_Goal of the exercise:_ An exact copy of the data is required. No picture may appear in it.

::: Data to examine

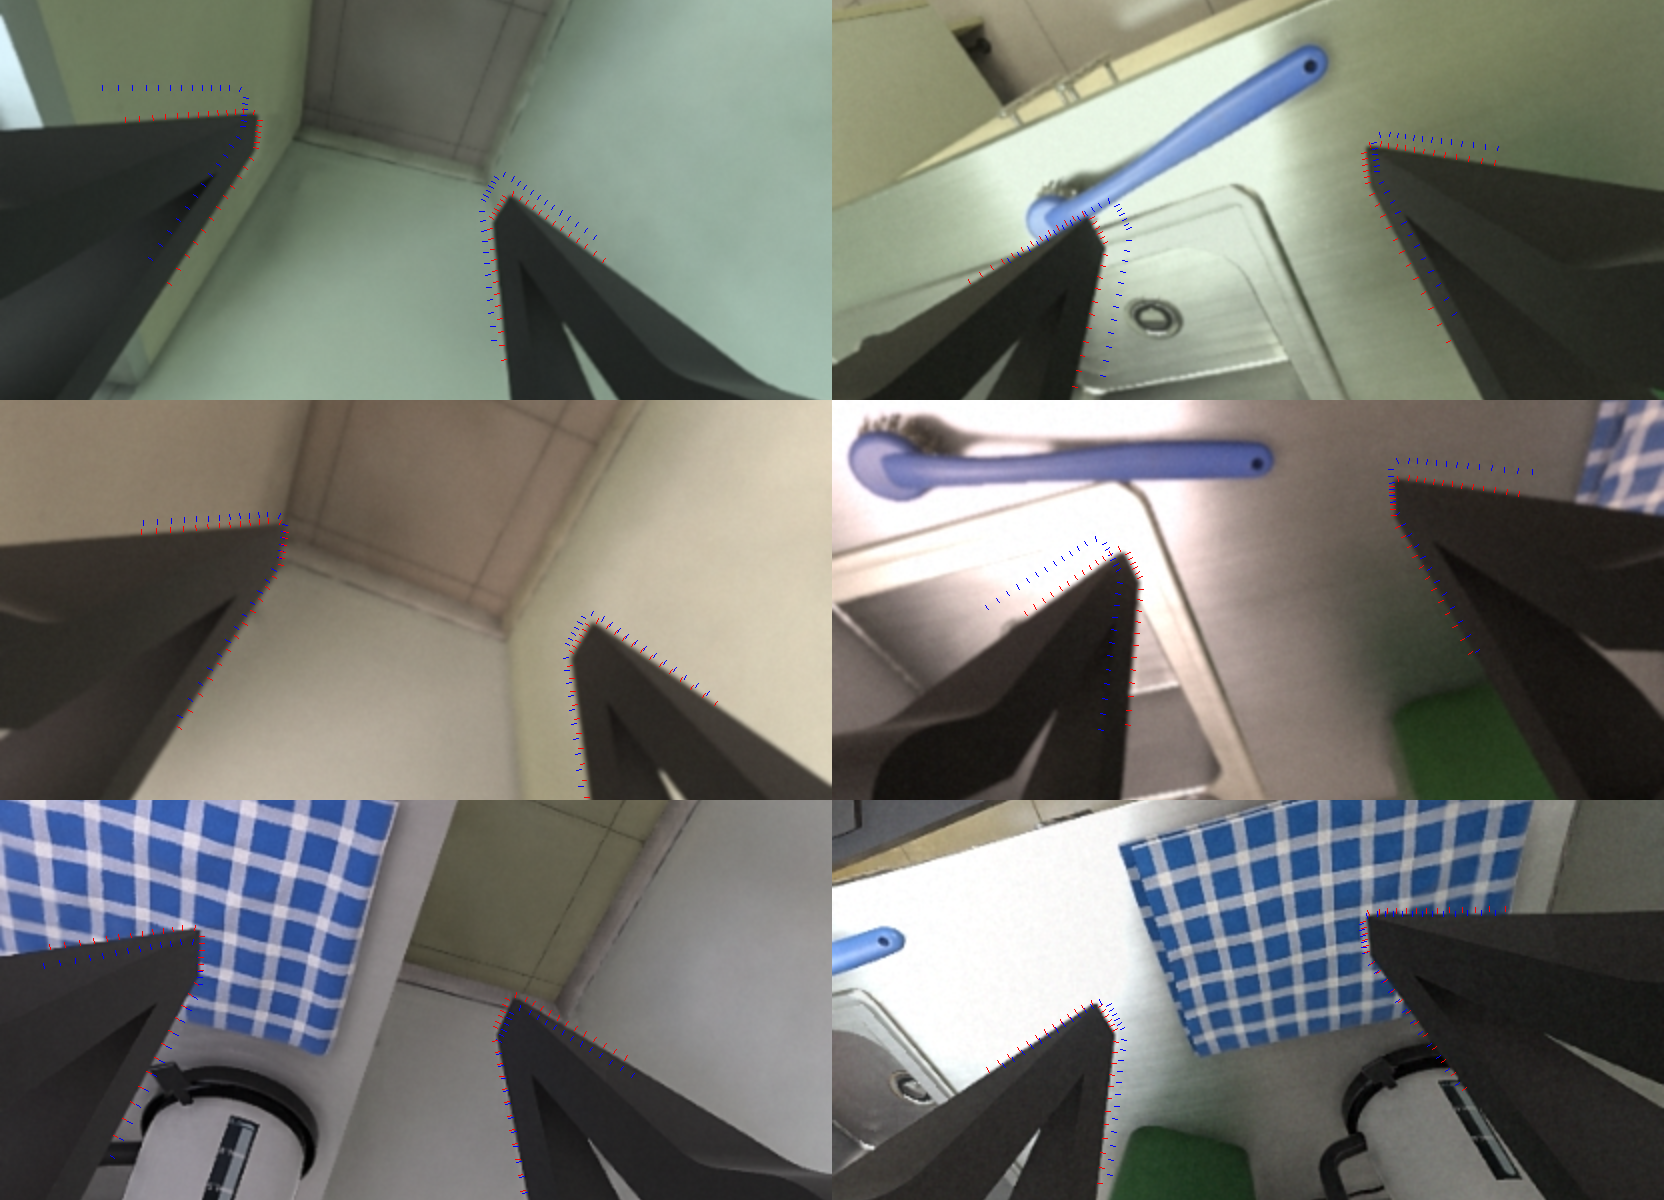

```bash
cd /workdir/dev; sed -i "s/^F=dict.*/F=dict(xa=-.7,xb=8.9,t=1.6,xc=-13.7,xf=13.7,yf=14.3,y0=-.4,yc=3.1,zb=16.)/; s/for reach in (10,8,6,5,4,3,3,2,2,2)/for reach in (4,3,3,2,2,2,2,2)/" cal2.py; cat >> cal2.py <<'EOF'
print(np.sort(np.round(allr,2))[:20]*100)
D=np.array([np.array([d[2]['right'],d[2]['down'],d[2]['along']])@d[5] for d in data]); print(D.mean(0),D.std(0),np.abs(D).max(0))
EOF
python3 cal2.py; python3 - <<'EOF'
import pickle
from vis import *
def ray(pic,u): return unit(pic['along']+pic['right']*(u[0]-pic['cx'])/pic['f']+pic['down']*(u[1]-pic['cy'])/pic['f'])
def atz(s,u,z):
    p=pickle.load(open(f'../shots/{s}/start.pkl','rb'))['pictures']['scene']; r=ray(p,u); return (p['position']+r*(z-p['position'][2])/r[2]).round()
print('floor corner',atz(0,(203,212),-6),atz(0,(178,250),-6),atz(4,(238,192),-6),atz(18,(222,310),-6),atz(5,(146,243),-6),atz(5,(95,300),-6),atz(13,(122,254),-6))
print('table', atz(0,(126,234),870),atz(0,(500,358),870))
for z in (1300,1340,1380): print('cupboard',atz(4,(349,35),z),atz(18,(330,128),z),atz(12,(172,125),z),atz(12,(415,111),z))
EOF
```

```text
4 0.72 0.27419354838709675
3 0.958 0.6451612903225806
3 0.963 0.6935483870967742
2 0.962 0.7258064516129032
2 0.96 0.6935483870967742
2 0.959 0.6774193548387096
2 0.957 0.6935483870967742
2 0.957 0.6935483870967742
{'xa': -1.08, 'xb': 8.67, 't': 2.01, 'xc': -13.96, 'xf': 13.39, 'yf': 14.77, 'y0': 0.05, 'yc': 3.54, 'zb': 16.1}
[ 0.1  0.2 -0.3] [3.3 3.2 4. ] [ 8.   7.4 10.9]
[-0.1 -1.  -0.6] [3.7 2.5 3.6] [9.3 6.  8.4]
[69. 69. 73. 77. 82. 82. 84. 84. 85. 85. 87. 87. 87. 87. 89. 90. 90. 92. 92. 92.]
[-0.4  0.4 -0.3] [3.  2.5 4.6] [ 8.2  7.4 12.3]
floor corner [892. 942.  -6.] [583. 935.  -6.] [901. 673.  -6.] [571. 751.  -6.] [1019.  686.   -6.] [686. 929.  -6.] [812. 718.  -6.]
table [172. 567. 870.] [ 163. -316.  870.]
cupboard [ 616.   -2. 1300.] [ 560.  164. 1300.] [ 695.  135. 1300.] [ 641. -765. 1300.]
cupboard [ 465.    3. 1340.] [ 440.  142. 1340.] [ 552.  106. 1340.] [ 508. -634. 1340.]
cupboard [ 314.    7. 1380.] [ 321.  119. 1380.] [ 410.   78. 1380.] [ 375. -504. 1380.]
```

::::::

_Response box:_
```bash
cd /workdir/dev; sed -i "s/^F=dict.*/F=dict(xa=-.7,xb=8.9,t=1.6,xc=-13.7,xf=13.7,yf=14.3,y0=-.4,yc=3.1,zb=16.)/; s/for reach in (10,8,6,5,4,3,3,2,2,2)/for reach in (4,3,3,2,2,2,2,2)/" cal2.py; cat >> cal2.py <<'EOF'
print(np.sort(np.round(allr,2))[:20]*100)
D=np.array([np.array([d[2]['right'],d[2]['down'],d[2]['along']])@d[5] for d in data]); print(D.mean(0),D.std(0),np.abs(D).max(0))
EOF
python3 cal2.py; python3 - <<'EOF'
import pickle
from vis import *
def ray(pic,u): return unit(pic['along']+pic['right']*(u[0]-pic['cx'])/pic['f']+pic['down']*(u[1]-pic['cy'])/pic['f'])
def atz(s,u,z):
    p=pickle.load(open(f'../shots/{s}/start.pkl','rb'))['pictures']['scene']; r=ray(p,u); return (p['position']+r*(z-p['position'][2])/r[2]).round()
print('floor corner',atz(0,(203,212),-6),atz(0,(178,250),-6),atz(4,(238,192),-6),atz(18,(222,310),-6),atz(5,(146,243),-6),atz(5,(95,300),-6),atz(13,(122,254),-6))
print('table', atz(0,(126,234),870),atz(0,(500,358),870))
for z in (1300,1340,1380): print('cupboard',atz(4,(349,35),z),atz(18,(330,128),z),atz(12,(172,125),z),atz(12,(415,111),z))
EOF
```

```text
4 0.72 0.27419354838709675
3 0.958 0.6451612903225806
3 0.963 0.6935483870967742
2 0.962 0.7258064516129032
2 0.96 0.6935483870967742
2 0.959 0.6774193548387096
2 0.957 0.6935483870967742
2 0.957 0.6935483870967742
{'xa': -1.08, 'xb': 8.67, 't': 2.01, 'xc': -13.96, 'xf': 13.39, 'yf': 14.77, 'y0': 0.05, 'yc': 3.54, 'zb': 16.1}
[ 0.1  0.2 -0.3] [3.3 3.2 4. ] [ 8.   7.4 10.9]
[-0.1 -1.  -0.6] [3.7 2.5 3.6] [9.3 6.  8.4]
[69. 69. 73. 77. 82. 82. 84. 84. 85. 85. 87. 87. 87. 87. 89. 90. 90. 92. 92. 92.]
[-0.4  0.4 -0.3] [3.  2.5 4.6] [ 8.2  7.4 12.3]
floor corner [892. 942.  -6.] [583. 935.  -6.] [901. 673.  -6.] [571. 751.  -6.] [1019.  686.   -6.] [686. 929.  -6.] [812. 718.  -6.]
table [172. 567. 870.] [ 163. -316.  870.]
cupboard [ 616.   -2. 1300.] [ 560.  164. 1300.] [ 695.  135. 1300.] [ 641. -765. 1300.]
cupboard [ 465.    3. 1340.] [ 440.  142. 1340.] [ 552.  106. 1340.] [ 508. -634. 1340.]
cupboard [ 314.    7. 1380.] [ 321.  119. 1380.] [ 410.   78. 1380.] [ 375. -504. 1380.]
```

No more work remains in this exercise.